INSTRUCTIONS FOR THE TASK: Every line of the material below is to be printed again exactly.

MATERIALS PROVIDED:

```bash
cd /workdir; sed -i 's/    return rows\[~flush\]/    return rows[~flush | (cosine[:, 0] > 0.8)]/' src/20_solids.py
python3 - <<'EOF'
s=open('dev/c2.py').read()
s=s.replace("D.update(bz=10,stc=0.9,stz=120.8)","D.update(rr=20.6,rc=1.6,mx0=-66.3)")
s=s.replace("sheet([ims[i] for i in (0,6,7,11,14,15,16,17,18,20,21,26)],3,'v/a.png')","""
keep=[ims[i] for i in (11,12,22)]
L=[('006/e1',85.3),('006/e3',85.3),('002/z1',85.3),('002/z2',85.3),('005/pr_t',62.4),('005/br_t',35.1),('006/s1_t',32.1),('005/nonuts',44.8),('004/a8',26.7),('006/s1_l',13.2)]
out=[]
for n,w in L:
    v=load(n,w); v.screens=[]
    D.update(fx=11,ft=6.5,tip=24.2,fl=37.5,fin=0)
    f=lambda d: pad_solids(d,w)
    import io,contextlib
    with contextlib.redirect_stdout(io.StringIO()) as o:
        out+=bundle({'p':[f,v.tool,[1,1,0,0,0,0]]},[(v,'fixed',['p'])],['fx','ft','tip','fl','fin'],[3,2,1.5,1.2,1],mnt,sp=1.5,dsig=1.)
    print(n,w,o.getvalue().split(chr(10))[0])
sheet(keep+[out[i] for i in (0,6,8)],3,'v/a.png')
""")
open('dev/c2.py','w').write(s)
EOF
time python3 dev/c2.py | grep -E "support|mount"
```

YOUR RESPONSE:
```bash
cd /workdir; sed -i 's/    return rows\[~flush\]/    return rows[~flush | (cosine[:, 0] > 0.8)]/' src/20_solids.py
python3 - <<'EOF'
s=open('dev/c2.py').read()
s=s.replace("D.update(bz=10,stc=0.9,stz=120.8)","D.update(rr=20.6,rc=1.6,mx0=-66.3)")
s=s.replace("sheet([ims[i] for i in (0,6,7,11,14,15,16,17,18,20,21,26)],3,'v/a.png')","""
keep=[ims[i] for i in (11,12,22)]
L=[('006/e1',85.3),('006/e3',85.3),('002/z1',85.3),('002/z2',85.3),('005/pr_t',62.4),('005/br_t',35.1),('006/s1_t',32.1),('005/nonuts',44.8),('004/a8',26.7),('006/s1_l',13.2)]
out=[]
for n,w in L:
    v=load(n,w); v.screens=[]
    D.update(fx=11,ft=6.5,tip=24.2,fl=37.5,fin=0)
    f=lambda d: pad_solids(d,w)
    import io,contextlib
    with contextlib.redirect_stdout(io.StringIO()) as o:
        out+=bundle({'p':[f,v.tool,[1,1,0,0,0,0]]},[(v,'fixed',['p'])],['fx','ft','tip','fl','fin'],[3,2,1.5,1.2,1],mnt,sp=1.5,dsig=1.)
    print(n,w,o.getvalue().split(chr(10))[0])
sheet(keep+[out[i] for i in (0,6,8)],3,'v/a.png')
""")
open('dev/c2.py','w').write(s)
EOF
time python3 dev/c2.py | grep -E "support|mount"
```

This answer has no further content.